Entonces, el paleontólogo se volvió y me dijo algo disgustado:
—Oye, qué es eso del orden. Esto no es un cuento. Si quieres un cuento, te lees el
Génesis. La evolución no tiene la estructura de un relato. No hay planteamiento, nudo y
desenlace. La evolución es el mundo del caos.

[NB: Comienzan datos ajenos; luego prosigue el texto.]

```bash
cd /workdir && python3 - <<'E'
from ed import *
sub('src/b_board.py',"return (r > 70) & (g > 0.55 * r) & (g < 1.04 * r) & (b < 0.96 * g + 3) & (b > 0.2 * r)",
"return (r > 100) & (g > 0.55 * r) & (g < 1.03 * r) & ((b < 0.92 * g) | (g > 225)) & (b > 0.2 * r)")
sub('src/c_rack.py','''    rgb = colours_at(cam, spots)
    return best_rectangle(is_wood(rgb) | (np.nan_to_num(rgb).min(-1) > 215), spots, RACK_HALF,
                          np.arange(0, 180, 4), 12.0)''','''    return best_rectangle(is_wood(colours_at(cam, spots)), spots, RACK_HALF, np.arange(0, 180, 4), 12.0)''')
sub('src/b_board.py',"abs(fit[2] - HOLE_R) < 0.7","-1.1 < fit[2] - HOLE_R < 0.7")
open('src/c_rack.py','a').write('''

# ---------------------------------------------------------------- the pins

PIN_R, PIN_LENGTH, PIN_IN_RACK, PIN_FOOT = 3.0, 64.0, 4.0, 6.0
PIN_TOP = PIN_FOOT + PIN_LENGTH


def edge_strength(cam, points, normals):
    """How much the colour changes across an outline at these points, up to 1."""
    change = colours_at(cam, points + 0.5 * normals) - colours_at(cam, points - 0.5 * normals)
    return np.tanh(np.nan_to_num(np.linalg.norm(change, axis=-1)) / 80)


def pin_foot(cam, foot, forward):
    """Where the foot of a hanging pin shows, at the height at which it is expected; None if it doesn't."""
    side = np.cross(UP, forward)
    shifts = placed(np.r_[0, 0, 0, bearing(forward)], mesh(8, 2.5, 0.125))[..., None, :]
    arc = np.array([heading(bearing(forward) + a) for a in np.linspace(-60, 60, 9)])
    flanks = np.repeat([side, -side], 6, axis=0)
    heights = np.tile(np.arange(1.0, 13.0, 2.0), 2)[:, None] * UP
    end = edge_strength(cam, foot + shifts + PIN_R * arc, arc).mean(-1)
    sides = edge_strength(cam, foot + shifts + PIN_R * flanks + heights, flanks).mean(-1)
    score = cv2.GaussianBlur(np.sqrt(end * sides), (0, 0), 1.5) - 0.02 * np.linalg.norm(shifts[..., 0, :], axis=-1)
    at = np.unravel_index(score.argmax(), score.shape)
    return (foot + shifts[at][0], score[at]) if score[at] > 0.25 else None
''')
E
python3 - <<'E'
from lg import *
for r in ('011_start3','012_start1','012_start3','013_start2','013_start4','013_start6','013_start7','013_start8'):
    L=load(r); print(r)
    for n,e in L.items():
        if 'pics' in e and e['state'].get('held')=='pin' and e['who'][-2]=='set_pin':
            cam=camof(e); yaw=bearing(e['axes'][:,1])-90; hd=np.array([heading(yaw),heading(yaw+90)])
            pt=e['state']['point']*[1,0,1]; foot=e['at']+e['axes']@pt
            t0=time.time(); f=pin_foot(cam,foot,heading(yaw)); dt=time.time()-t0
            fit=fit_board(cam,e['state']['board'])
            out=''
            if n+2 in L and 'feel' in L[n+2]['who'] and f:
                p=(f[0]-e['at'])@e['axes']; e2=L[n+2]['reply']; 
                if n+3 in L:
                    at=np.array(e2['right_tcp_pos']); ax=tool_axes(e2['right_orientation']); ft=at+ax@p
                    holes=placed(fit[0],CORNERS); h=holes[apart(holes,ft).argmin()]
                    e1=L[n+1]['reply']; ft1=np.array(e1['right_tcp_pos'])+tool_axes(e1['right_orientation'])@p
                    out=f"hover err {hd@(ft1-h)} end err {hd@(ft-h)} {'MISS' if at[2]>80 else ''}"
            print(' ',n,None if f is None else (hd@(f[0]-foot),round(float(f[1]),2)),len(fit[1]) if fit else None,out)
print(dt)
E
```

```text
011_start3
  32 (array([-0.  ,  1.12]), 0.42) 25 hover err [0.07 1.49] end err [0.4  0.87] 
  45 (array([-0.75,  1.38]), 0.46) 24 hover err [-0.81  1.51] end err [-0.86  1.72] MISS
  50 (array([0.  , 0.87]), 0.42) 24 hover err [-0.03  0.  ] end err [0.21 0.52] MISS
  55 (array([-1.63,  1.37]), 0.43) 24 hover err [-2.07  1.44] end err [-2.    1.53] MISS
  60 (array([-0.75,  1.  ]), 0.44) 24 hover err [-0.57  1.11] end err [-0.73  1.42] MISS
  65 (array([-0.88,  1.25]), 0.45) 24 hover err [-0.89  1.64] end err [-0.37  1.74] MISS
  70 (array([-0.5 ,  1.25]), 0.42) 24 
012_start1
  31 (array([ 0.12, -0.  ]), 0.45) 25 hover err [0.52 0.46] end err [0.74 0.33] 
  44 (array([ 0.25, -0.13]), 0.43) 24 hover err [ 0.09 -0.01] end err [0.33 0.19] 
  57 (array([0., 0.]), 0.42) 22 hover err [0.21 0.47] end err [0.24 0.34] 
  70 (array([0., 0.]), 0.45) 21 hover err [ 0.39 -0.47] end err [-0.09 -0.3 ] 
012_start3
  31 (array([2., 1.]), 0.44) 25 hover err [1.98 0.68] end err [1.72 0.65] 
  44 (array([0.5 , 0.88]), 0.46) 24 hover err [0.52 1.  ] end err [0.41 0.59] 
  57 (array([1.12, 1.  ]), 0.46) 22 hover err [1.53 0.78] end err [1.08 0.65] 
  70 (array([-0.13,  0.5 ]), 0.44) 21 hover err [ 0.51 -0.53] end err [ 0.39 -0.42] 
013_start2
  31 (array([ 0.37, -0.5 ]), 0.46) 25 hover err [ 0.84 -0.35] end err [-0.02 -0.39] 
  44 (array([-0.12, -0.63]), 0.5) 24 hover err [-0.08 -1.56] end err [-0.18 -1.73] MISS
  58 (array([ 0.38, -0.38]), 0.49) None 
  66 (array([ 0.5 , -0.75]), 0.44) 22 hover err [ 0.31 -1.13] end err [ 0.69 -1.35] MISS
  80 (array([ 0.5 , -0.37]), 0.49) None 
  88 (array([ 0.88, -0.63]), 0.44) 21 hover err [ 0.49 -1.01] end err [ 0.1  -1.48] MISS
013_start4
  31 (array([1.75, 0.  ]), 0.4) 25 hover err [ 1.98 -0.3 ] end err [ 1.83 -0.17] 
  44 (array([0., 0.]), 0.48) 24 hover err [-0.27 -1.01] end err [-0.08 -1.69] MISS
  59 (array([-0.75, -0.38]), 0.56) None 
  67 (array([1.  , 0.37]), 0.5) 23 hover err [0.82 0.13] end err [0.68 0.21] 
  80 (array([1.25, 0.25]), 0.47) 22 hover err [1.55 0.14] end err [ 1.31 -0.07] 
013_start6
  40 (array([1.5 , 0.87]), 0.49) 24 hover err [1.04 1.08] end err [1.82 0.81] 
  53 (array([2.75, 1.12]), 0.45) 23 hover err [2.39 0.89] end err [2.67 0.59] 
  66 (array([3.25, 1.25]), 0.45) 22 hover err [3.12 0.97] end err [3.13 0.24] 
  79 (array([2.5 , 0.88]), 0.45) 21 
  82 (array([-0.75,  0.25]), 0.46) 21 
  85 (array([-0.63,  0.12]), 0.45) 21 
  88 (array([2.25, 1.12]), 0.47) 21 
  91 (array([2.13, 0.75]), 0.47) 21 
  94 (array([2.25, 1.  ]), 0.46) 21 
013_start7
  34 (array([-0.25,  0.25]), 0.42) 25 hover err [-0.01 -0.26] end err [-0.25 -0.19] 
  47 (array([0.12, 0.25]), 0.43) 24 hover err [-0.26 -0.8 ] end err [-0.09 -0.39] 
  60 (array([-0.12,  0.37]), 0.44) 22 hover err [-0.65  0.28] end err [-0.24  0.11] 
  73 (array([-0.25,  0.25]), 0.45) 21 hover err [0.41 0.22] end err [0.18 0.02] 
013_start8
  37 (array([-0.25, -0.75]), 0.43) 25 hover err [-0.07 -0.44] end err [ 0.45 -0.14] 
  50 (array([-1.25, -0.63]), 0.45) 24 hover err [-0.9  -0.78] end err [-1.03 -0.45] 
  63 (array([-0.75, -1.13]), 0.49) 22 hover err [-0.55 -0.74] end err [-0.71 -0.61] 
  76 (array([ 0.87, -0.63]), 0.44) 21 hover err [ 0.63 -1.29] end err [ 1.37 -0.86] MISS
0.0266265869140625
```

—¿En la evolución no suceden unas cosas después de otras? —pregunté
ingenuamente.
—Pues a veces no. Estoy siguiendo un orden cronológico como un mero pretexto,
¿vale?
—Vale, vale.
—Mira, más del noventa por ciento de las calorías que ingiere la humanidad
proceden del arroz, el trigo, la patata y el maíz. Cuatro plantas. Un extraterrestre nos
apuntaría en el grupo de los vegetarianos. Ahora bien, ¿los neandertales eran
carnívoros? Claro que sí, porque durante tres cuartas partes del año no hay nada
vegetal. Los frutos se producen a finales de verano y en el otoño, eso sí, en cantidades
brutales. Piensa en la bellota. Estrabón decía que éramos un pueblo comedor de
bellotas.
—¿Se conserva bien la bellota?
—Bueno, hay que convertirla en harina y hacer tortas. En el otoño la cantidad de
bellota es brutal. Las tortas se comían todo el año. La base de la alimentación del ibero
era la torta. Pero en la Prehistoria no había molinos. No sabían moler.
Por fin, Arsuaga decidió moverse y fuimos caminando hacia una pollería
decepcionante, porque él estaba en el Homo erectus y quería ver algo de caza, que apenas
había.
—Antes —le dijo al dependiente—, las perdices y los faisanes estaban colgados de
unos ganchos, con todo su plumaje, daba gusto verlos.
—Ahora no nos lo permiten —se justificó el pollero.